So my roomate was sunbathing this morning on the porch with a sock covering his penis
Sounds like a really classy character....
He is classy. It was argyle.
Call me in 2 minutes and go along with what I say. You're hysterical and I must go comfort you asap. He just asked if I was ready to experience sex with a wizard and he wasnt kidding.
I was so high last night that i'm 89% sure my roommates set up an obstacle course for me and timed it. Not positive.. I think one of the challenges was pairing shoes
he thought he was parachuting out of a plane... talk about a bad trip.
I guess I gave him a 20 minute play-by-play of the first three sections of R. Kelly's 'trapped in a closet.'
after further investigation i found out he's a little bit married..
It's a "nonproductive" (vocab word) cough. It's like a constant tickle in my throat, like there's a little elf with feathers for feet going Gangnam style on my "uvula" (vocab word).
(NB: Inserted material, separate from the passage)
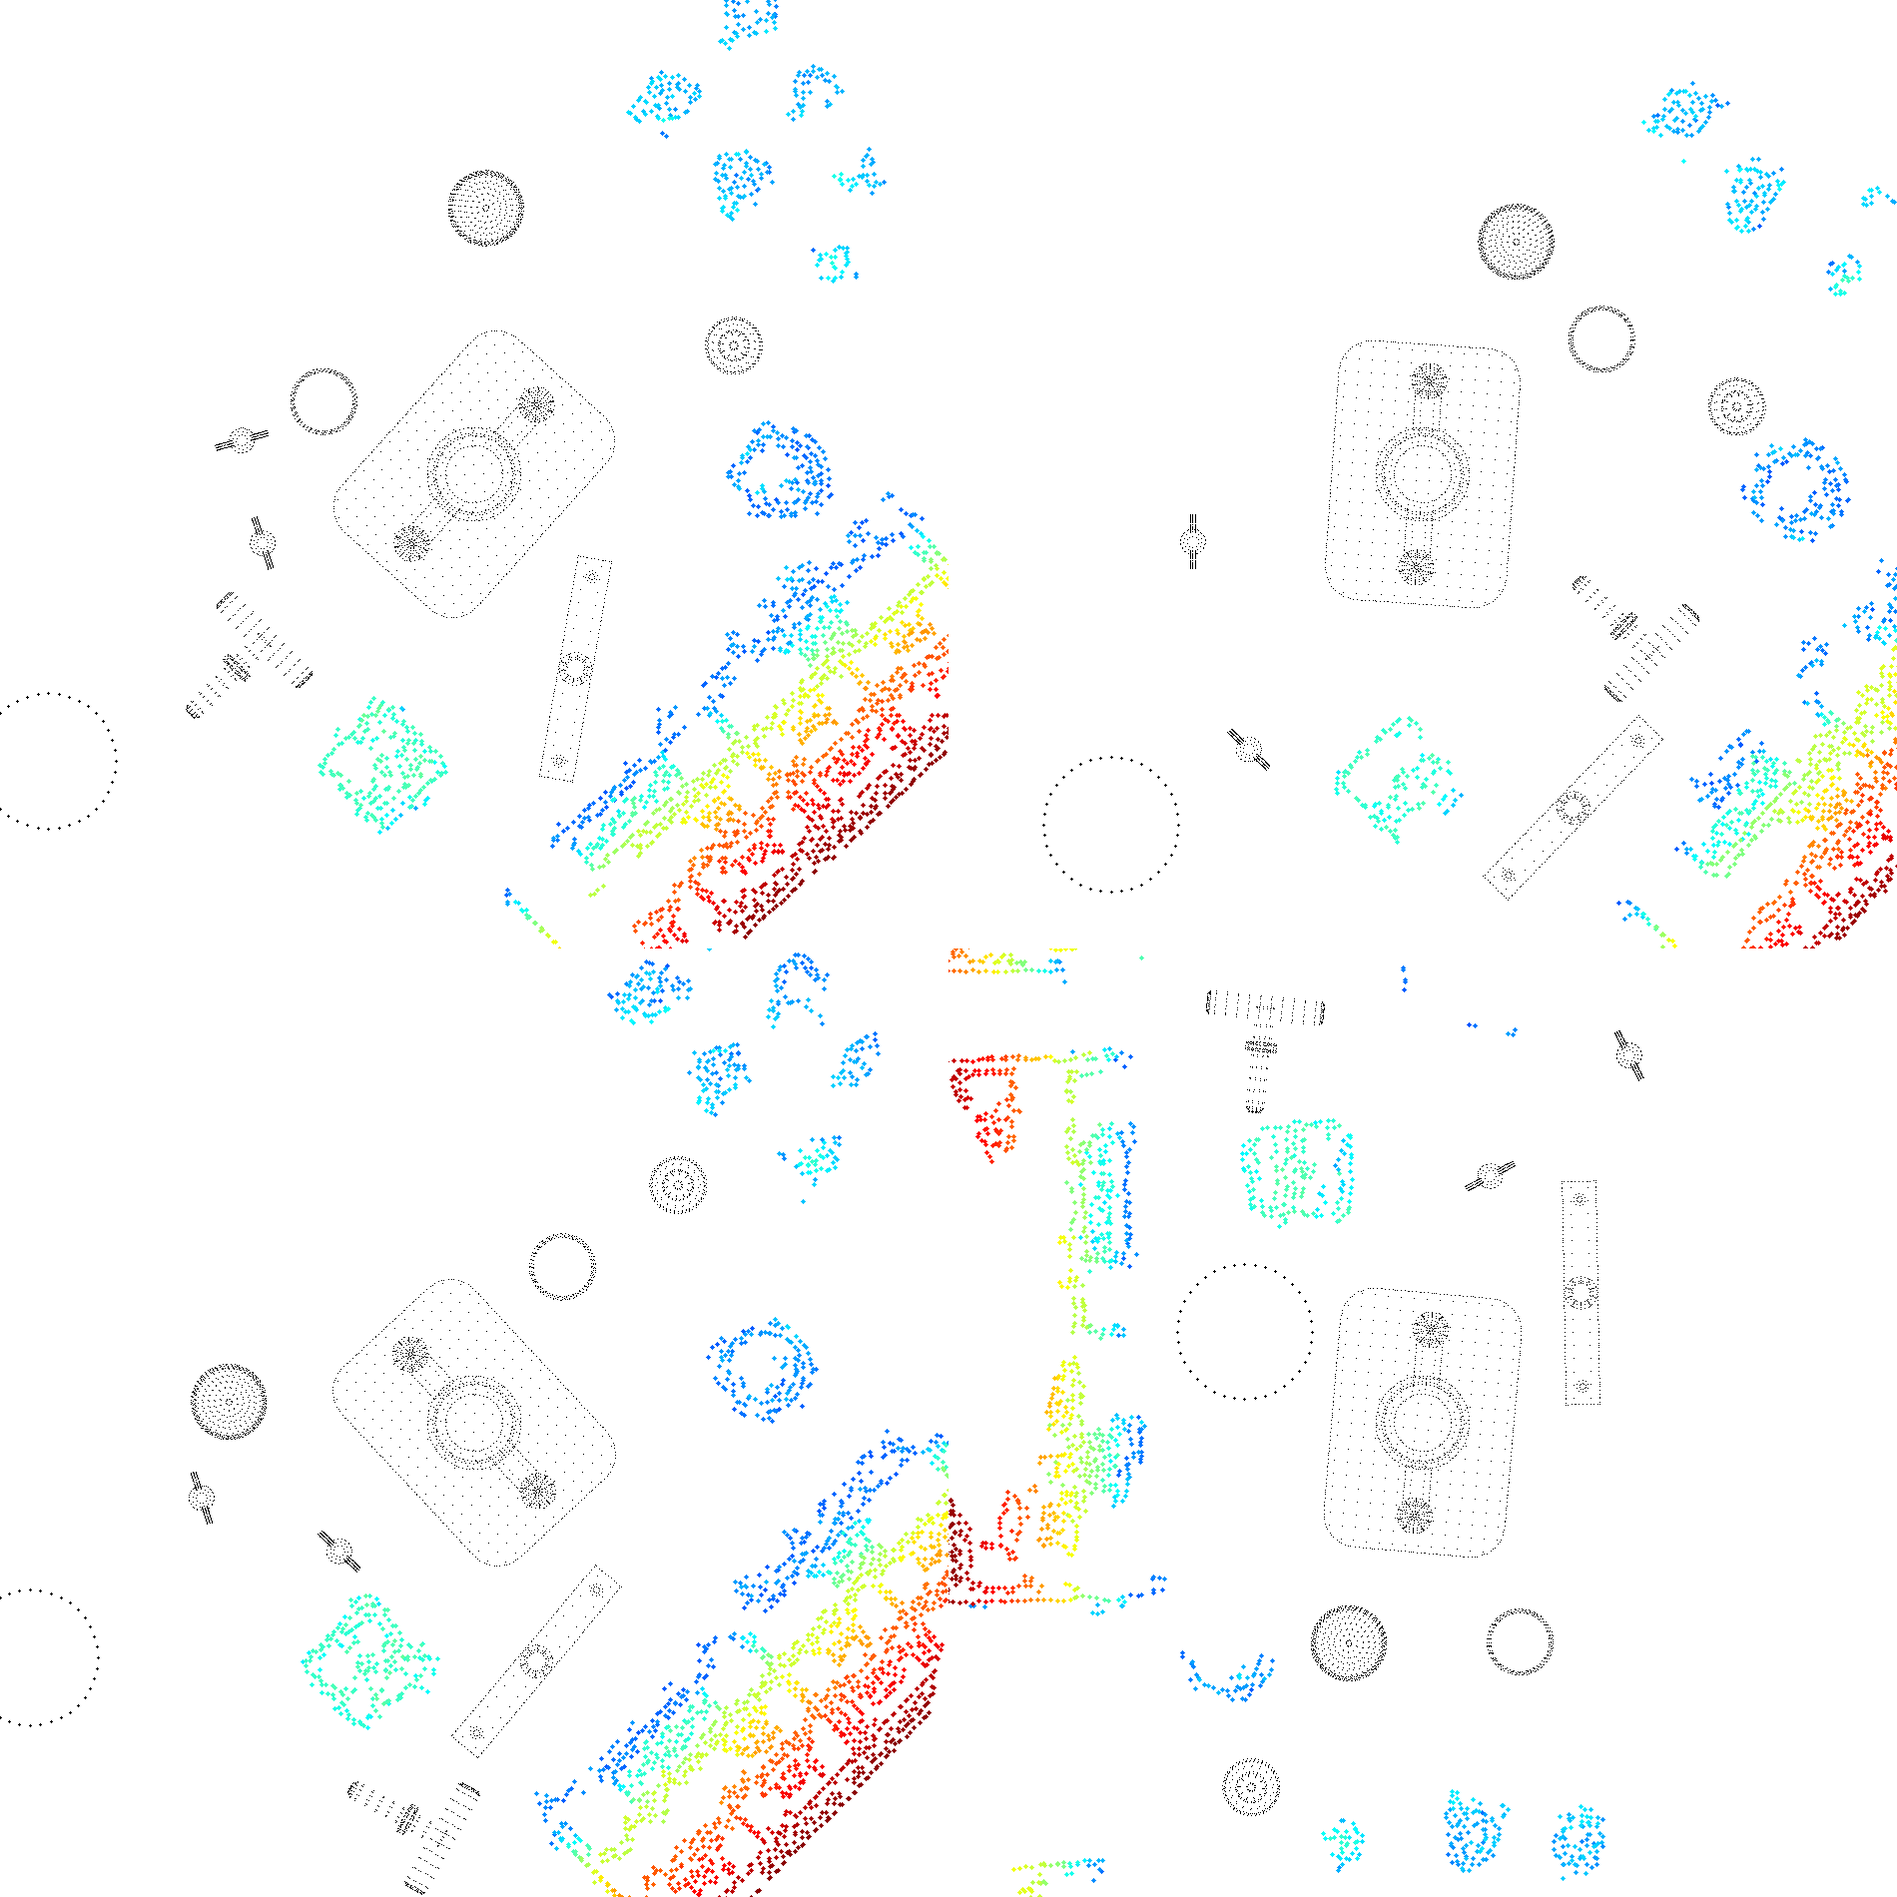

Oh it's not a problem. Cleaning up the yard and disposing of 75 gallons of Jello is all I've got to look forward to today.
There's a guy here who is improvising his own shadow dance on a table against the wall, in case you're wondering how my night is going
i've now hooked up with two guys who have tattoos of their sister's names...so that's a reality i have to live with...
Well, she chose the fuckboy life or the life chose her. Not sure which one but either way I don't need that negativity in my life.
I thought we agreed to no sexting at the school bake sale...
Bootycalls can't go limp that's like against the law
Guess who just stumbled into work hungover, wearing yesterday's clothes, covered in hickeys and glitter, and carrying a giant bottle of rum in her purse.
I just took plan B at work.
This is the greatest story of all time.
My boyfriend's mom is the manager of Wendy's. The same one I took a pregnancy test in.